Source: Physics Competition - Mechanics

Problem Sets:

Kinematics set 1

Problem

Two identical small balls, A and B, both with mass $m$, are initially at rest. Ball A is a distance $a$ behind ball B. At the same instant, ball A is given an impulse $I$ and ball B is subjected to a constant force $F$. Both the impulse and the force are directed along the line connecting A to B.

Determine the condition for which ball A will not overtake ball B.

The condition for which ball A will not overtake ball B is:

$$I^2 \le 2mFa$$

[Q1] Determine the condition for which ball A will not overtake ball B.

Let the initial position of ball A be $x_A(0) = 0$ and ball B be $x_B(0) = a$.

  1. Equations of Motion

    • Ball A: At $t=0$, it receives an impulse $I$. From the impulse-momentum theorem, its initial (and constant) velocity is $v_A = I/m$. The position of ball A at time $t$ is: $$x_A(t) = v_A t = \frac{I}{m} t$$
    • Ball B: At $t=0$, it is subjected to a constant force $F$. Its constant acceleration is $a_B = F/m$. Starting from rest, its position at time $t$ is: $$x_B(t) = x_B(0) + v_{B,0} t + \frac{1}{2} a_B t^2 = a + \frac{1}{2} \frac{F}{m} t^2$$

  2. Condition for Non-Overtaking For ball A not to overtake ball B, its position must always be less than or equal to ball B's position for all times $t \ge 0$.

    $$x_A(t) \le x_B(t)$$

    The limiting case is when A "just touches" B. At this specific instant, say $t_c$, both balls are at the same position and must have the same velocity. If A's velocity were greater at that point, it would overtake B.
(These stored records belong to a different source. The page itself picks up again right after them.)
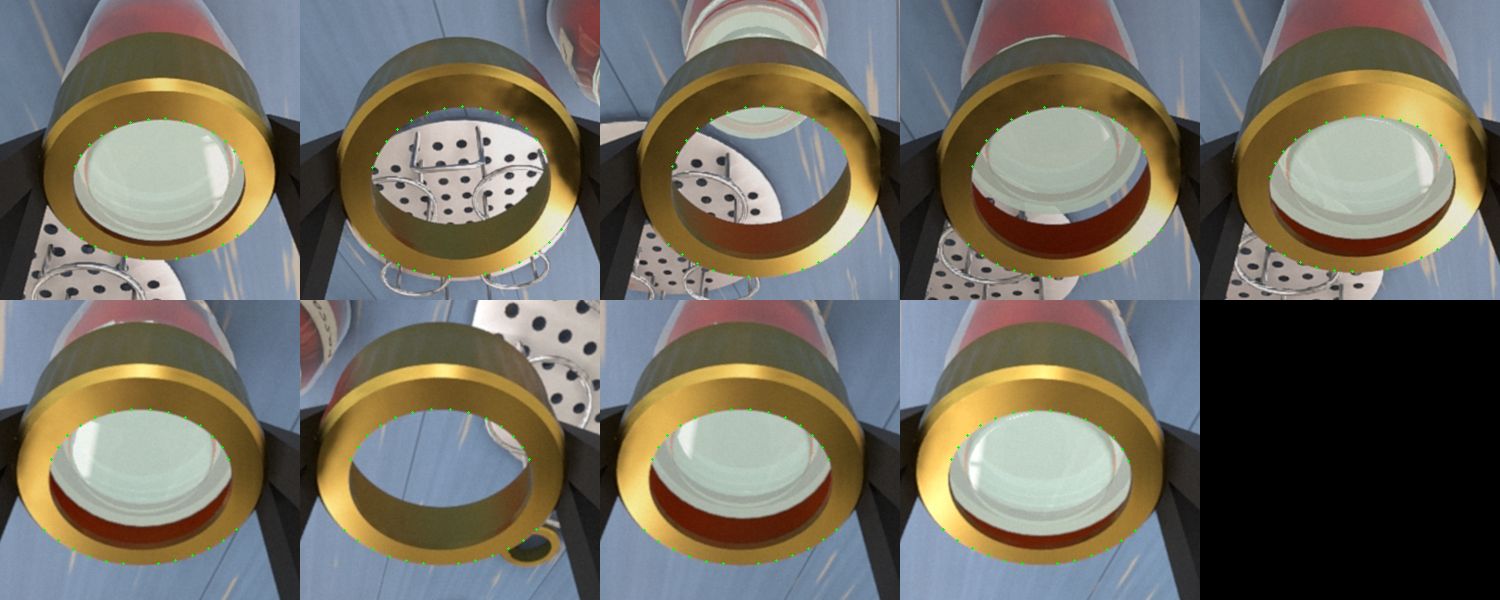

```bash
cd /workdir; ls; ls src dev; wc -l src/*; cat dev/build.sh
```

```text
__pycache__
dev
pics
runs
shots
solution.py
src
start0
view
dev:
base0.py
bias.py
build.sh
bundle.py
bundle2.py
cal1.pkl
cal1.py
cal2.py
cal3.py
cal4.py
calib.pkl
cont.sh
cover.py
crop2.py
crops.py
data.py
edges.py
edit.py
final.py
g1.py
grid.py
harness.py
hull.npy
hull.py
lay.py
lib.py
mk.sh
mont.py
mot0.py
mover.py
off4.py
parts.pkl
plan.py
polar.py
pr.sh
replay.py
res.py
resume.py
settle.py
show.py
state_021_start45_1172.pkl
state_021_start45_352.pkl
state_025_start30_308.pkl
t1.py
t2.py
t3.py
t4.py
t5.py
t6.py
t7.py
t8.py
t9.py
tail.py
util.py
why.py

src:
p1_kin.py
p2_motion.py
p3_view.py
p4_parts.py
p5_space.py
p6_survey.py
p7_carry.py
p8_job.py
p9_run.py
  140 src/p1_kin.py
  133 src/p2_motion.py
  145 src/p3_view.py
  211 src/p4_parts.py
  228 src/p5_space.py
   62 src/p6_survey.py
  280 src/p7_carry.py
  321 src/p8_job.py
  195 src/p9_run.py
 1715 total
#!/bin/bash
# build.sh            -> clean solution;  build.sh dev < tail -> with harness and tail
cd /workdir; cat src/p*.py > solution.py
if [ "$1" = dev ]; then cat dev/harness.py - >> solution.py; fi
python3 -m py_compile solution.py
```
  3. Derivation of the Critical Condition First, we find the time $t_c$ when their velocities are equal. The velocity of ball A is constant: $v_A(t) = I/m$. The velocity of ball B is: $v_B(t) = a_B t = (F/m)t$. Setting $v_A(t_c) = v_B(t_c)$:

    $$\frac{I}{m} = \frac{F}{m} t_c \implies t_c = \frac{I}{F}$$

    Next, for the "just touching" condition, we require their positions to be equal at this time $t_c$.

    $$x_A(t_c) = x_B(t_c)$$ $$\frac{I}{m} t_c = a + \frac{1}{2} \frac{F}{m} t_c^2$$

    Substitute the expression for $t_c$:

    $$\frac{I}{m} \left(\frac{I}{F}\right) = a + \frac{1}{2} \frac{F}{m} \left(\frac{I}{F}\right)^2$$ $$\frac{I^2}{mF} = a + \frac{1}{2} \frac{F}{m} \frac{I^2}{F^2}$$ $$\frac{I^2}{mF} = a + \frac{I^2}{2mF}$$

    Solving for $a$:

    $$a = \frac{I^2}{mF} - \frac{I^2}{2mF} = \frac{I^2}{2mF}$$

    This gives the critical relation:

    $$I^2 = 2mFa$$

    This equation defines the boundary condition. For A not to overtake B, its initial impulse must be less than or equal to this critical value. A larger impulse would cause A to reach B while still traveling faster, thus overtaking it.

Therefore, the condition for non-overtaking is $I^2 \le 2mFa$.